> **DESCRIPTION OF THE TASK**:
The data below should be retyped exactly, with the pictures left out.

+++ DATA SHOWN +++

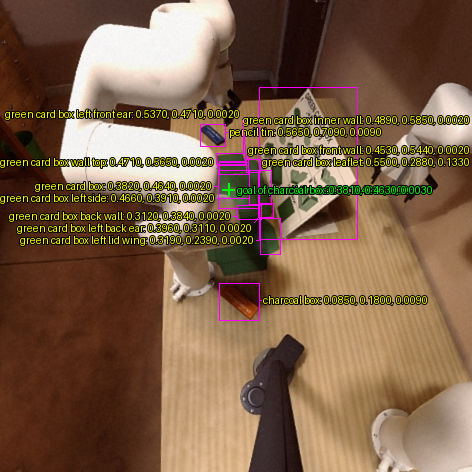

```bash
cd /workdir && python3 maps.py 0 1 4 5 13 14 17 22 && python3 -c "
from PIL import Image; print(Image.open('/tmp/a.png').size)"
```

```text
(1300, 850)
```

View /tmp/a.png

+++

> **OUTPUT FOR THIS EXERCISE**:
```bash
cd /workdir && python3 maps.py 0 1 4 5 13 14 17 22 && python3 -c "
from PIL import Image; print(Image.open('/tmp/a.png').size)"
```

```text
(1300, 850)
```

View /tmp/a.png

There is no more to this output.